The demand was raised by some senior lawmakers of both treasury and the opposite bench in the parliament on January 14 last perhaps as a mark of indignation for criminals. Probably it was an expression of anger against the rapists, because such an unlawful demand by lawmakers standing in the parliament is unusual. They wanted to say that if one or two rapists are shot dead, recurrence of the crime would come down. The particular parliamentarians did not say that all rapists should be shot dead one by one.  Most people in Bangladesh perhaps supported the lawmakers statement delivered at the parliament on the rapists as few organisation including the Transparency International Bangladesh (TIB) protested immediately against the utterances of the lawmakers.

The ruling Awami League criticising TIB statement said TIB in recent days has started to perform like an anti-government political party in the country by poking nose in almost every issues.  If the TIB has been a real watchdog on the country's politics, culture and law and order, it would have waited a bit more to see further development on this particular issue in Bangladesh, the ruling party said.
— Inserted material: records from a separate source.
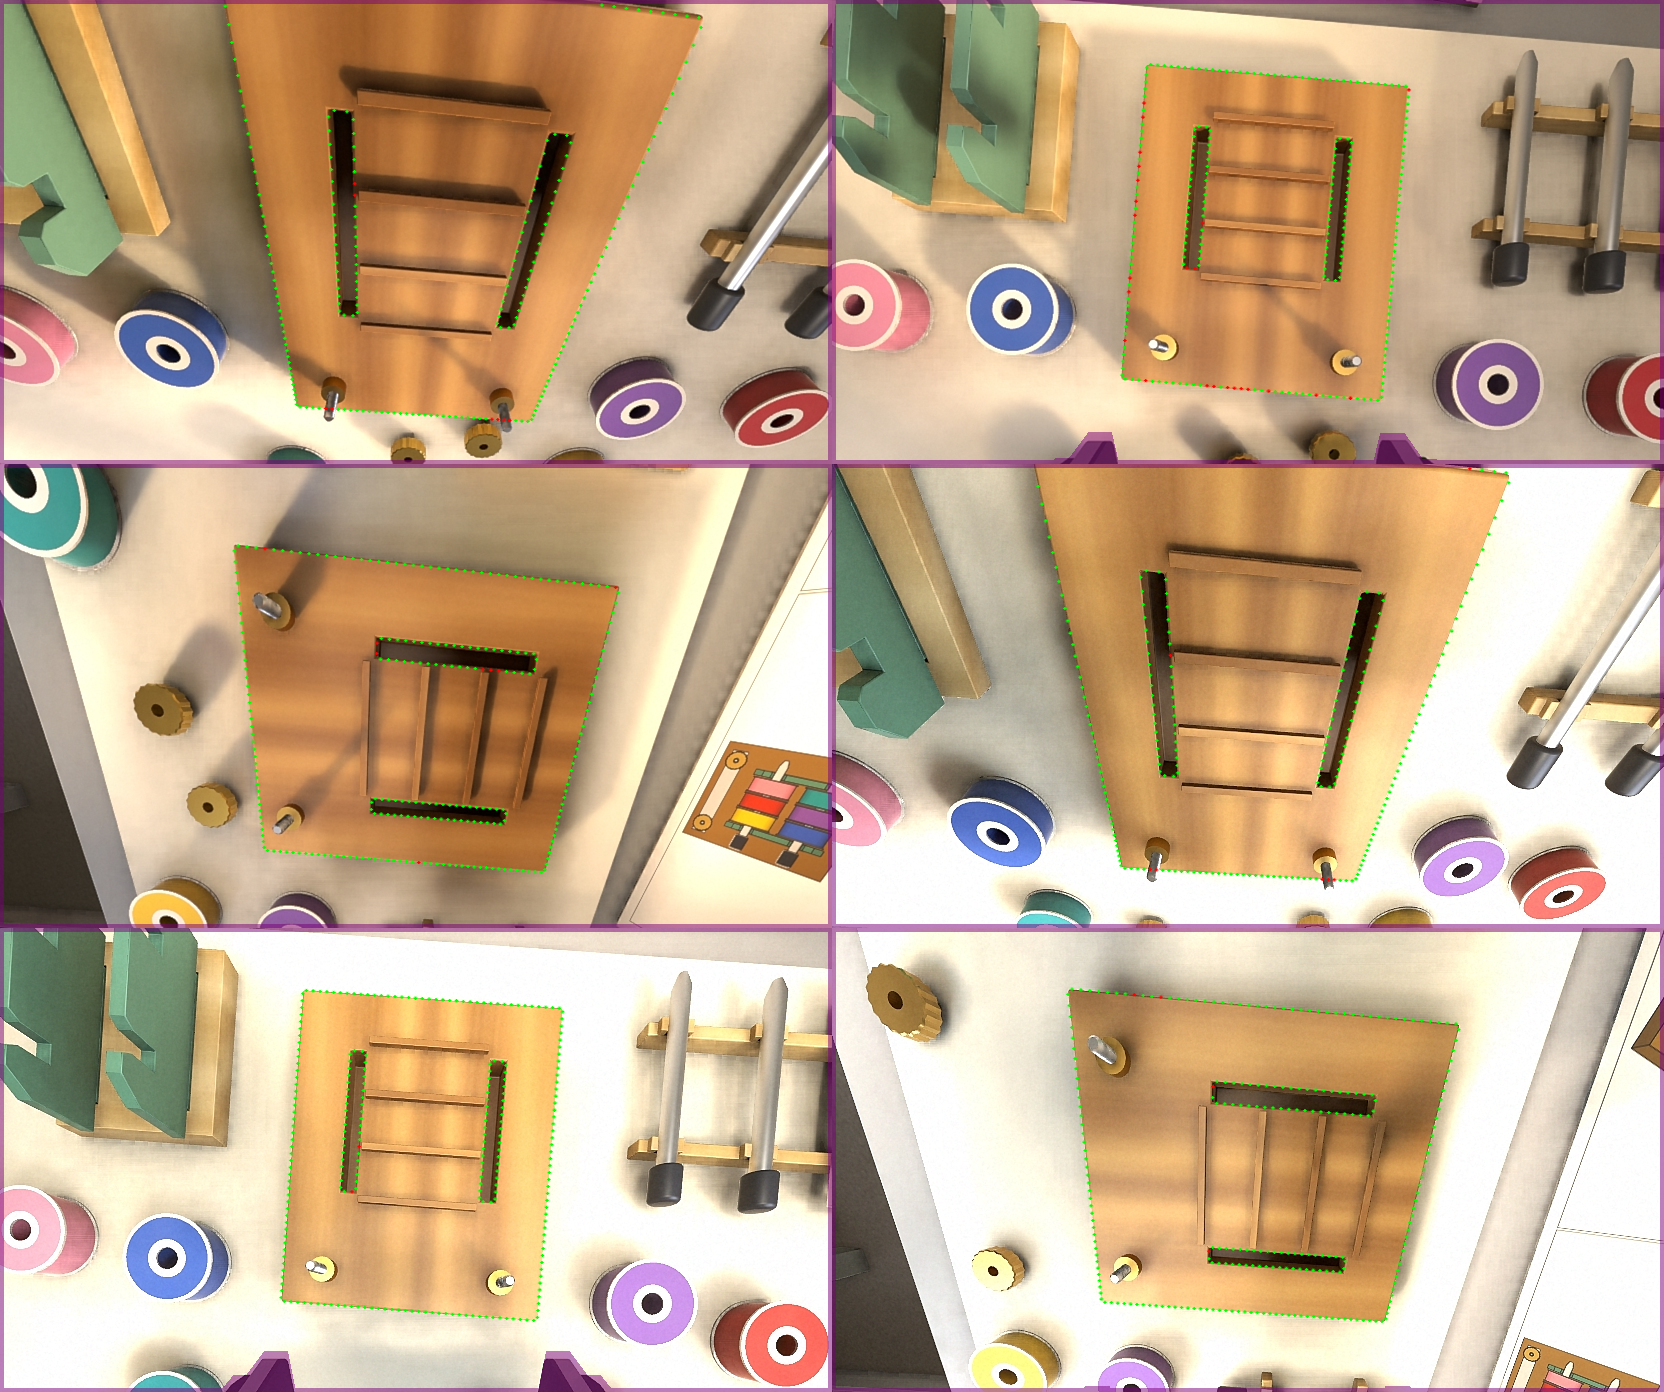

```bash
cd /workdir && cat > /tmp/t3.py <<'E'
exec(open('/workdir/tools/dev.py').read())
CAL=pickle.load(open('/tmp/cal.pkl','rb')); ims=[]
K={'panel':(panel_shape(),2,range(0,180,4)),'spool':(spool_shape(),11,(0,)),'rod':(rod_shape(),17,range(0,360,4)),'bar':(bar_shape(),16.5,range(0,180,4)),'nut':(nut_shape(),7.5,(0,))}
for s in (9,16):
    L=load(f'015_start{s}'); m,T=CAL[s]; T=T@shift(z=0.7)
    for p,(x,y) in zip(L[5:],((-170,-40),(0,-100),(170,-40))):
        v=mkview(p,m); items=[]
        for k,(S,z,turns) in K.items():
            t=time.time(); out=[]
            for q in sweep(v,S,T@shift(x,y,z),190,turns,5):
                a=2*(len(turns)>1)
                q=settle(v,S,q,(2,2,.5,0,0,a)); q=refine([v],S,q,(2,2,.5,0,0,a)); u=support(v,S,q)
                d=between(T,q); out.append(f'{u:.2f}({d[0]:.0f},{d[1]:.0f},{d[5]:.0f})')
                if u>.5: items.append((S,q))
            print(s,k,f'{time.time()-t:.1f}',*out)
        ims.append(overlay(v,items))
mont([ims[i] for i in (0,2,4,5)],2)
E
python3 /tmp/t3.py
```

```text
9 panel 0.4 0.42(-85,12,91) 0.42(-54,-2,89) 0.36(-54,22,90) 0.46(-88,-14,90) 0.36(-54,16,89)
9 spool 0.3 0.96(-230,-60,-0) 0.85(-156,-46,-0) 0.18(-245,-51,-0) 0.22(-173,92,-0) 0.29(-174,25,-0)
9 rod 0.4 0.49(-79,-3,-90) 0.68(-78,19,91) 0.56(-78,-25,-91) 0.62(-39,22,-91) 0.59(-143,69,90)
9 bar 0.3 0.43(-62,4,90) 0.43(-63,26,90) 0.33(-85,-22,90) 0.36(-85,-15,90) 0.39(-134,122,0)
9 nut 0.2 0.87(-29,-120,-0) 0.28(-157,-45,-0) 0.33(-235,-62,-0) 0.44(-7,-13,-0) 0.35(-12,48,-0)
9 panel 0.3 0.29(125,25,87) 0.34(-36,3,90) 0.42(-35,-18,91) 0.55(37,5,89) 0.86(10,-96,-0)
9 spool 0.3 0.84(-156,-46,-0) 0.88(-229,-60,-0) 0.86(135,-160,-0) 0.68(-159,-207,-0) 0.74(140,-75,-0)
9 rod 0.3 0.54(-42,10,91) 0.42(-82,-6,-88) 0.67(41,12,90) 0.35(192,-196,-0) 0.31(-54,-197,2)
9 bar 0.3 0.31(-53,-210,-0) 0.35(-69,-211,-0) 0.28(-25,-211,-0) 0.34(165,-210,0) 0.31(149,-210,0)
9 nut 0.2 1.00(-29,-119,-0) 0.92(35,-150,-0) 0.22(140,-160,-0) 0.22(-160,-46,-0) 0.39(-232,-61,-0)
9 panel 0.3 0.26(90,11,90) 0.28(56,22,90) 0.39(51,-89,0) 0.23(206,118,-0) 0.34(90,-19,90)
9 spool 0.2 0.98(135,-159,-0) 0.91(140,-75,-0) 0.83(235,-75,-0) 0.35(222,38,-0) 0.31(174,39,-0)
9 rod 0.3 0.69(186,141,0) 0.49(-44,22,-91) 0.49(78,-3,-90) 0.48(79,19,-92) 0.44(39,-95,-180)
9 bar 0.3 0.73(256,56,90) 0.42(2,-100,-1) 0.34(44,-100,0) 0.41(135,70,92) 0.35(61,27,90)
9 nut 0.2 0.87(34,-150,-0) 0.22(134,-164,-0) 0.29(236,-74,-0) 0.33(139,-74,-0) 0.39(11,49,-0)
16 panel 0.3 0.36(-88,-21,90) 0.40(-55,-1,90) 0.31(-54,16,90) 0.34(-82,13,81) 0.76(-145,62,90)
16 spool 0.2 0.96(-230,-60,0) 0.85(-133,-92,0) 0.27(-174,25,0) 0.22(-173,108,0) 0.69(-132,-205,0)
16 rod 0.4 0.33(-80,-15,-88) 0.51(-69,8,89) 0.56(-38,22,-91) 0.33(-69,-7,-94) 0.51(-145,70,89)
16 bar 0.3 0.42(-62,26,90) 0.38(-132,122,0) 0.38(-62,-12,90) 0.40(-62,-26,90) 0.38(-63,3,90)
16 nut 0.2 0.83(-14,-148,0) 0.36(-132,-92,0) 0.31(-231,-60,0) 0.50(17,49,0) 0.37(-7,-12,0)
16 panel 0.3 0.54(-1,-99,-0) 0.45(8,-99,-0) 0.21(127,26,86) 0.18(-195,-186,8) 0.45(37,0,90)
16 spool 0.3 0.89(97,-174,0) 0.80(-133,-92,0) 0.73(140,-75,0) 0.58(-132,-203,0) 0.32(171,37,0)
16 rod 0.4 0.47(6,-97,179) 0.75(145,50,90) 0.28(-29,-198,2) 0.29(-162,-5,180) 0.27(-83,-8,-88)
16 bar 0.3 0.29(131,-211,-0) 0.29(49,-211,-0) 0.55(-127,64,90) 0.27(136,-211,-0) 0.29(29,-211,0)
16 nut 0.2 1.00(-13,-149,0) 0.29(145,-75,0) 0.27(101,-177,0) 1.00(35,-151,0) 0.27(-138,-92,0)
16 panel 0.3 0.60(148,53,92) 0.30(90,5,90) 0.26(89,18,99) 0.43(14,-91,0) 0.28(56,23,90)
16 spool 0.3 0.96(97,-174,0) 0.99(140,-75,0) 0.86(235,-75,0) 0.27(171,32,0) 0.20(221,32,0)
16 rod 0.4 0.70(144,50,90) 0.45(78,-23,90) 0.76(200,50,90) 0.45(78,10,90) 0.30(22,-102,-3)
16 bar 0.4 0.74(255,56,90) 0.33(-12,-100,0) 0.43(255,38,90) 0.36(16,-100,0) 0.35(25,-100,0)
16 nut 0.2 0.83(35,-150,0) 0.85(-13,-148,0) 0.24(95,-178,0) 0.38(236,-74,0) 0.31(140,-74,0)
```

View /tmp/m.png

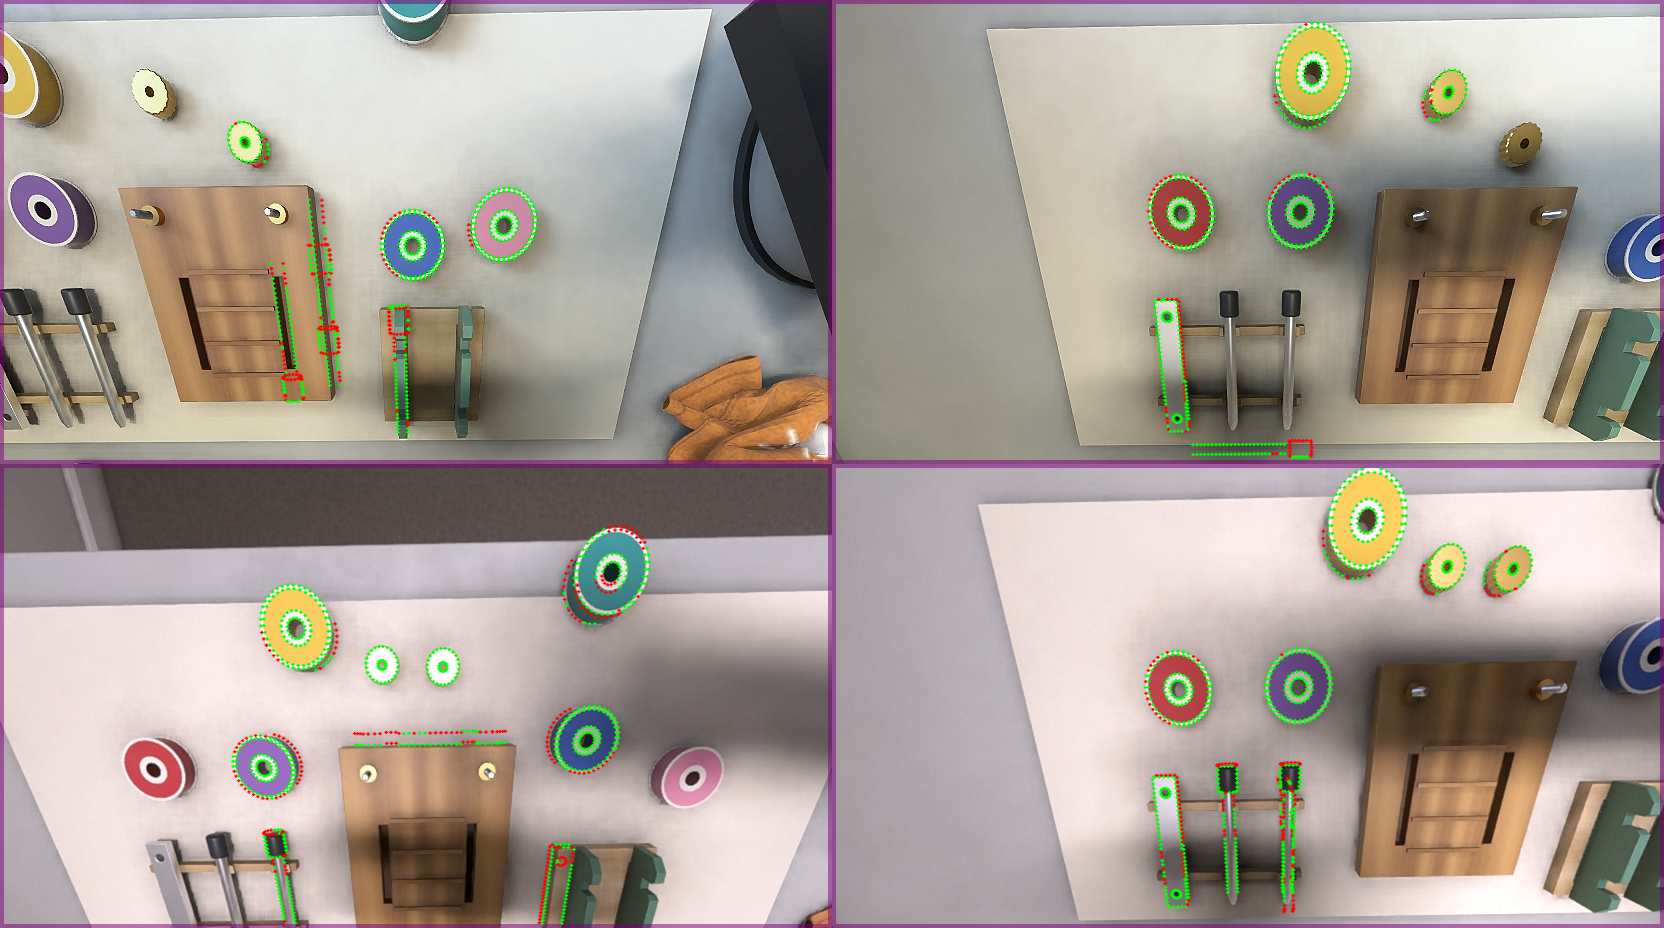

Meanwhile the ruling party has clarified that the said remarks of the lawmakers at the parliament was their personal views and no circumstances the government and the parliament do not support extrajudicial killing of anyone.

But it is true that in a country of slower justice like Bangladesh it is feared that the rapists may not get proper punishment and as a result the incidents of rape may recur time and again.

Concerned people think the statement of TIB issued on January 15, was only appropriate for a country where justice is never delayed. TIB may not find everything perfect in Bangladesh compared to any other countries of efficient judiciary and legal systems. TIB should not see Bangladesh affairs with European eyes.  But it should help Bangladesh law enforcers to upgrade their investigative and help the judiciary with means to accelerate prosecution so the backlog is cases eases fast and criminals get appropriate punishment in shortest possible time.